Challenges: What Didn’t Go Well & Why
- I learned my energy utility doesn’t provide a renewable energy option. (They do let me purchase renewable energy certificates, aka RECs, but the more I read about RECs the less I’m convinced they actually do anything.) This was a difficult thing to realize. Now I’ll have a much harder time succeeding at this challenge. The carbon footprint of my electricity usage in February was nearly 300 lbs of CO2. Over the course of a year my electricity footprint could total nearly two tons. That’s two tons of CO2 I’d otherwise be able to wipe clean entirely.
- Tracking has become tedious. Tracking my carbon footprint requires keeping daily records of what I ate and where I drove. Sometimes I forget to record my activities on a particular day and have trouble remembering come time to calculate emissions. I sometimes have to estimate what I ate or how far I drove on a particular day — just another example of why these numbers are far from exact!
Takeaways
3 Tips for Reducing Your Carbon Footprint
Here are some tips I picked up in February:
- Buy used clothing with Poshmark. Poshmark is an app I learned about this month, and I’m already HOOKED. It’s an app for buying and selling used clothing, and it makes the entire process seamless. (Discover more apps for reducing your carbon footprint.)
- Cook with tofu! Plant-based foods have smaller carbon footprints than animal products. I’ve found tofu to be a plant-based protein source that’s fun to cook with.
- Use a good food carbon footprint calculator to estimate the carbon footprint of individual foods and meals. It will show you which of the foods you eat have the largest footprint.
Biggest Lesson Learned
This is far from a novel observation, but I find it important to remind myself of it from time to time:
Systemic change has a much greater impact than individual change.

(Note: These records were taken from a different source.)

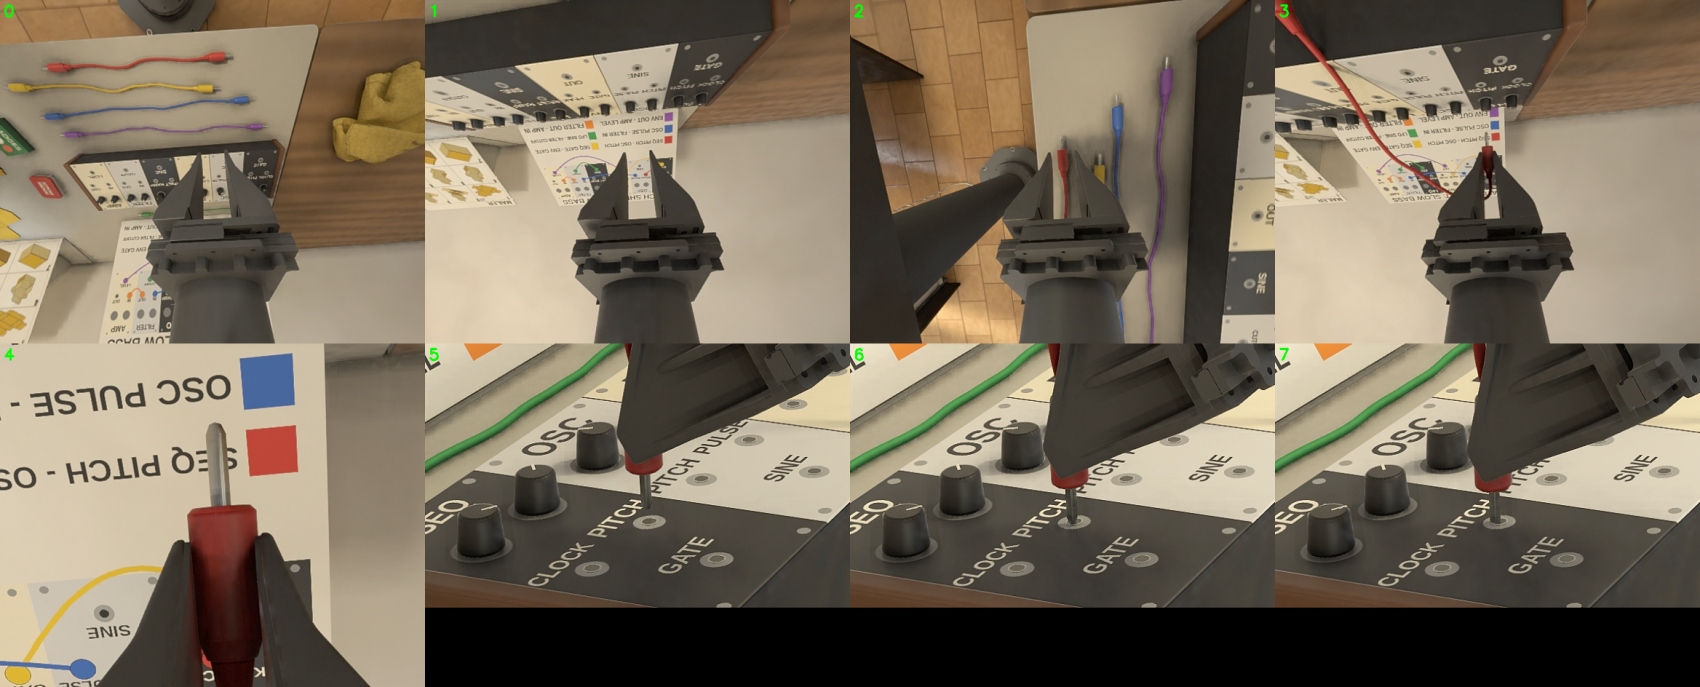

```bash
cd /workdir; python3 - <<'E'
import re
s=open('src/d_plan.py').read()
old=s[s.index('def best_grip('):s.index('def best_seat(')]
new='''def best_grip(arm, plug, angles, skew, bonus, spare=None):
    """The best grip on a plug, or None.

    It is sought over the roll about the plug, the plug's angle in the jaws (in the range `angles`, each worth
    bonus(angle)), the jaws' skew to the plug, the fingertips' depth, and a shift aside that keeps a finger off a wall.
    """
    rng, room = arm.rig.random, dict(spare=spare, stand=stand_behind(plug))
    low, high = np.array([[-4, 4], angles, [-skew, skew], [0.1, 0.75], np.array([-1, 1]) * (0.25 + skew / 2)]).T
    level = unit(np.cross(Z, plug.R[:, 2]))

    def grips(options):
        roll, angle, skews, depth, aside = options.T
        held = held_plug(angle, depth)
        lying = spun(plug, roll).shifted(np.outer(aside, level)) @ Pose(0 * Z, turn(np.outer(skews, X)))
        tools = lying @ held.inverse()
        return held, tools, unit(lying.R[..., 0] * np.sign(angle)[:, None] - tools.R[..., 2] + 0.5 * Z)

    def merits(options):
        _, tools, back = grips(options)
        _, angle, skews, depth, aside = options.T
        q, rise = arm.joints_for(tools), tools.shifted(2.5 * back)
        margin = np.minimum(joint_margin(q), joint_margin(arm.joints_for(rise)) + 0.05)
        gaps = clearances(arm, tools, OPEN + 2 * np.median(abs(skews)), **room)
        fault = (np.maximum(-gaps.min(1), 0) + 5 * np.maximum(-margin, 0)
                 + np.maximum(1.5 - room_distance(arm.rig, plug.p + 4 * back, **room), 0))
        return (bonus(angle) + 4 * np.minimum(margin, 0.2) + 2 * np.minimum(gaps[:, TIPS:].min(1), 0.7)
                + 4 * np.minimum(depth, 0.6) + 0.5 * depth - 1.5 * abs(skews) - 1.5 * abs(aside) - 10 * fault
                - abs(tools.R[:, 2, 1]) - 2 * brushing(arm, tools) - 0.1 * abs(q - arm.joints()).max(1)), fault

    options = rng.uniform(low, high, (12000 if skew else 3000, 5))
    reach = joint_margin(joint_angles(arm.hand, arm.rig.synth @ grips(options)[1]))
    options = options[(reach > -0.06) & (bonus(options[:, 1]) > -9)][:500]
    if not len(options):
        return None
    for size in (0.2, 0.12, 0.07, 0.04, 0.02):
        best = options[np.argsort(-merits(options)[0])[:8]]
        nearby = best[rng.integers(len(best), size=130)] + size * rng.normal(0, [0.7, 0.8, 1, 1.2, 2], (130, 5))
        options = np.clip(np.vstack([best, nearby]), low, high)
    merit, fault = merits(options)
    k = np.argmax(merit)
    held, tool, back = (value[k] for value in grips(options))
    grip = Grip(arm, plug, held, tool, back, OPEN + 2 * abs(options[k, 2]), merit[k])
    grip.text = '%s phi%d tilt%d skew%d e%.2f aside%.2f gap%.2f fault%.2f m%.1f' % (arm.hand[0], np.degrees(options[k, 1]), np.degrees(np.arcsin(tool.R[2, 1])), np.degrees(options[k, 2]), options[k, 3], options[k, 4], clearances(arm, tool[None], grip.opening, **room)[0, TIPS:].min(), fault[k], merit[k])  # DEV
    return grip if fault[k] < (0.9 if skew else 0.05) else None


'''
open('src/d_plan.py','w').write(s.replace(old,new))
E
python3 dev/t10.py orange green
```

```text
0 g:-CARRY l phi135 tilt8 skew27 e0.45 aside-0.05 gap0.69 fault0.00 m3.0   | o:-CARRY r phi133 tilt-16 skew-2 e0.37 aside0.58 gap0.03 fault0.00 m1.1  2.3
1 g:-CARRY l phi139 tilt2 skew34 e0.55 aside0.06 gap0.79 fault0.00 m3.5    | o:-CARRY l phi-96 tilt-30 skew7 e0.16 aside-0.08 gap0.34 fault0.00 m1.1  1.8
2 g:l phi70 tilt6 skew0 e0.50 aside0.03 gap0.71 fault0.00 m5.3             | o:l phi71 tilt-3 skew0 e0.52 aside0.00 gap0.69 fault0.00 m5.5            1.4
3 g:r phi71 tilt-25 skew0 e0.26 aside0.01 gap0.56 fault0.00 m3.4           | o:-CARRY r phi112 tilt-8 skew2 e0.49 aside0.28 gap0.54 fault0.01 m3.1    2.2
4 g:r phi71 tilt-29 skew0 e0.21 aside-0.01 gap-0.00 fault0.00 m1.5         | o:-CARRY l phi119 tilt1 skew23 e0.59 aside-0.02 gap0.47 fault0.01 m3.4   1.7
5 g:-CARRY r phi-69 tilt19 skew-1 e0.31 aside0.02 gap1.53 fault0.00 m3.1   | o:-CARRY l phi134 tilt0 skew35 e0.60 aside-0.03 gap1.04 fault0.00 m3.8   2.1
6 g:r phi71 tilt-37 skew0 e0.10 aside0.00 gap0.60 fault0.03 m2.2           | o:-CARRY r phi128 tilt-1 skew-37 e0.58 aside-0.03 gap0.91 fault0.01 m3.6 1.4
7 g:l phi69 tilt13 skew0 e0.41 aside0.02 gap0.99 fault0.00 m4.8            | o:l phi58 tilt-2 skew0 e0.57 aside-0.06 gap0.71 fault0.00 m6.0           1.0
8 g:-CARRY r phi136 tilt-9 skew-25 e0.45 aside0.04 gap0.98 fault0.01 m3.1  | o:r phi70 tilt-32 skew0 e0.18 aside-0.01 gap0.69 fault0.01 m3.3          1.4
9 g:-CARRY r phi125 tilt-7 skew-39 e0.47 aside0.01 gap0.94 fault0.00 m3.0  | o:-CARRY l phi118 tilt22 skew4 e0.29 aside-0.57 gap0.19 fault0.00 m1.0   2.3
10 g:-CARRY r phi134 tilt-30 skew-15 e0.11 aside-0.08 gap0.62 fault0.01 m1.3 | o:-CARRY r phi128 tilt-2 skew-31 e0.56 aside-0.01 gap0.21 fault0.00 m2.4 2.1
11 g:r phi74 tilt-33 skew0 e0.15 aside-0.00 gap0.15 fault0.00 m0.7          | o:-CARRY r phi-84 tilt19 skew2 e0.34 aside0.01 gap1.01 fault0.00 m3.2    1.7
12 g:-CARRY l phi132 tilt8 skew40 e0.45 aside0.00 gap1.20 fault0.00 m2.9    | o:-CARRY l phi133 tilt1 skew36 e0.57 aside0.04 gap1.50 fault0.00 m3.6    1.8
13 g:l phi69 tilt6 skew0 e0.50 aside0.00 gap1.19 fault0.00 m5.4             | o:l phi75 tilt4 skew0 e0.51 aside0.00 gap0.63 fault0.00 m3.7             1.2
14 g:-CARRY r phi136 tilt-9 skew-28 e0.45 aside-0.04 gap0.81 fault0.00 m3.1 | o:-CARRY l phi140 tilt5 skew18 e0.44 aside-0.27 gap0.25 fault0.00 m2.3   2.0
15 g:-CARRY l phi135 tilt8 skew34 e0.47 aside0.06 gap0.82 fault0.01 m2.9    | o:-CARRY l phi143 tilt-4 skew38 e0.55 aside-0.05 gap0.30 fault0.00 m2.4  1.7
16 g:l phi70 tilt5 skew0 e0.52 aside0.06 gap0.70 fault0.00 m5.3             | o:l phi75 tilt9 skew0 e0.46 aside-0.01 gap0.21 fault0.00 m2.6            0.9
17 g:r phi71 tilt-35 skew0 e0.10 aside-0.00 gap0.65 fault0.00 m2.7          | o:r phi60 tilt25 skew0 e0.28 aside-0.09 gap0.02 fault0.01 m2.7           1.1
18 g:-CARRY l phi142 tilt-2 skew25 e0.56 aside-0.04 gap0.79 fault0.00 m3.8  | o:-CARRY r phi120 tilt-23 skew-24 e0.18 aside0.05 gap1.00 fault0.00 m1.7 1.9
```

No matter how much I want to, I can’t switch to renewable energy because my energy utility doesn’t offer the option. I’d have to make a large lifestyle change — moving somewhere where renewable energy is an option, for instance — in order to realize this goal. (I rent so installing solar panels isn’t possible.)
But if renewable energy became available, or the default, then my carbon footprint would drop significantly without me having to do anything. The same would go for everyone else in my community.
Individual change can inform and inspire. But it’s systemic change that scales.